NARRATIVES OF THE AMERICAN SHOOTER

Anecdotal more than analytical but of some interest to students of crime and punishment.

A curious exercise in the annals of gun violence, highlighting the life stories of six who turned to the gun for a solution.

When he conceived of this project, writes Chicago-based businessman and educator Patinkin (co-author: The Crippler, 2016), he wanted to “investigate unfamiliar life stories and thereby illuminate complicated social and cultural dynamics.” He has partially succeeded in doing so, having turned up widely diverse stories ranging from a drug dealer to a calculating murderer to police officers who have killed in the pursuit of their work. There are not many commonalities apart from the fact that it is too easy to procure and use a gun in America—especially at moments when one is at the end of his or her tether.
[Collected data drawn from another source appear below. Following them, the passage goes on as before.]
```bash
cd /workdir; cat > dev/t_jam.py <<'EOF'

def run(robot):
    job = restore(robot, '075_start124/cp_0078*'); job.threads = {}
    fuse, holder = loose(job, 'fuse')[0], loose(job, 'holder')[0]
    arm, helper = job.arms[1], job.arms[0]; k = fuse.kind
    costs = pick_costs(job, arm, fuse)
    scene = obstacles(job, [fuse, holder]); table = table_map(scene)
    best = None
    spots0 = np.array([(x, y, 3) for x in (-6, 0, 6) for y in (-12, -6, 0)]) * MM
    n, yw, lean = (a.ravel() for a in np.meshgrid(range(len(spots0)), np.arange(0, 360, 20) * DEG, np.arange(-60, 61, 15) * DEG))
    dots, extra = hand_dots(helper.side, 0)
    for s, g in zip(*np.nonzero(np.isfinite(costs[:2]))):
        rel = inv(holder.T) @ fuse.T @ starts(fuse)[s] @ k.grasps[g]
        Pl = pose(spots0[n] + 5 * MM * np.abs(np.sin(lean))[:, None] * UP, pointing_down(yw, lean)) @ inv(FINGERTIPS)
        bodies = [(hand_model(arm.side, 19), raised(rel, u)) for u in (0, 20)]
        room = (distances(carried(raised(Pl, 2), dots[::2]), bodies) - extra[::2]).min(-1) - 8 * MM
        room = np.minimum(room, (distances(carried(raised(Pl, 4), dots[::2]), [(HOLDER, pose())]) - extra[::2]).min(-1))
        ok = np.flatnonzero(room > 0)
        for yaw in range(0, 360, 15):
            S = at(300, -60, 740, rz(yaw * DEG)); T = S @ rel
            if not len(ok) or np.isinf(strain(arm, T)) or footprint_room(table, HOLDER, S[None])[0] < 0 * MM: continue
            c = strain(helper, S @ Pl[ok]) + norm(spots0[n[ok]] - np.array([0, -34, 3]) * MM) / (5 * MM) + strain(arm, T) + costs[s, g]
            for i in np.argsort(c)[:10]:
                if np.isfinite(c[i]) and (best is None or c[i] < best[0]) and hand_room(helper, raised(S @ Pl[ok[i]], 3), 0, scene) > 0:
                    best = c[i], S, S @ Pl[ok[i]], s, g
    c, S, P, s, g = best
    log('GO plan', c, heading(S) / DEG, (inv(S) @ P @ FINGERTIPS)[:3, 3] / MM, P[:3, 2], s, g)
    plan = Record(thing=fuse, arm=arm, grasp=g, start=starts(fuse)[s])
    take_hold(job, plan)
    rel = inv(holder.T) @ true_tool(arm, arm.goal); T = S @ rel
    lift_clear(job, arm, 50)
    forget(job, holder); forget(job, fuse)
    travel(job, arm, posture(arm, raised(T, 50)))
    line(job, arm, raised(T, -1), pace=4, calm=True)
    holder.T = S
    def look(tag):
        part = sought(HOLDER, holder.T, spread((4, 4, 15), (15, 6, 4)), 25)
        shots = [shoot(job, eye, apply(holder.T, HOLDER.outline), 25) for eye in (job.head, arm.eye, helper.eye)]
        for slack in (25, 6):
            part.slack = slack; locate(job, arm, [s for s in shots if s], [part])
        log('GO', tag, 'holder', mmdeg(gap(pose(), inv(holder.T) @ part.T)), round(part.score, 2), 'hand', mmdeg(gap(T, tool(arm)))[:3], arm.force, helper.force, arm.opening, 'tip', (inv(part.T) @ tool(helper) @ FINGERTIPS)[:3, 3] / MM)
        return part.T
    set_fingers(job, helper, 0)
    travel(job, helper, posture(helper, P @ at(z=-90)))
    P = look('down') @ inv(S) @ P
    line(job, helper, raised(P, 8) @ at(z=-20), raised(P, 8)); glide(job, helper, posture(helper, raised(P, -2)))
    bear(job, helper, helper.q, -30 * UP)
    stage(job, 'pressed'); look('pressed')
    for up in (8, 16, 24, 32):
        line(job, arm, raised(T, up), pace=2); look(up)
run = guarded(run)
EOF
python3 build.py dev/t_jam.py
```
Early on Patinkin writes that this is not a sociological or political treatise, and that is surely the case; in most instances the shooter talks, and Patinkin constructs a narrative around it: “They talked about crazy Darryl and how Lester’s gunshot must have scared the shit out of that cracker. It definitely was a weird situation”; “To solve all of his problems, and to collect the entirety of the life insurance benefit, he would have to murder not just his father, but his entire family”; “This internal inquisition played out for seconds that seemed like hours while Al kept his Sig Sauer 9mm leveled.” Patinkin does layer the stories he has collected with observations on larger themes. For example, he takes a brief look at the Black Lives Matter movement in connection with his account of an officer-involved shooting. But in the absence of more thoroughgoing analysis, the social and cultural dynamics go essentially unexplored, limiting the value of this book to a set of testimonials from which one might frame an argument for, or even against, enhanced gun control.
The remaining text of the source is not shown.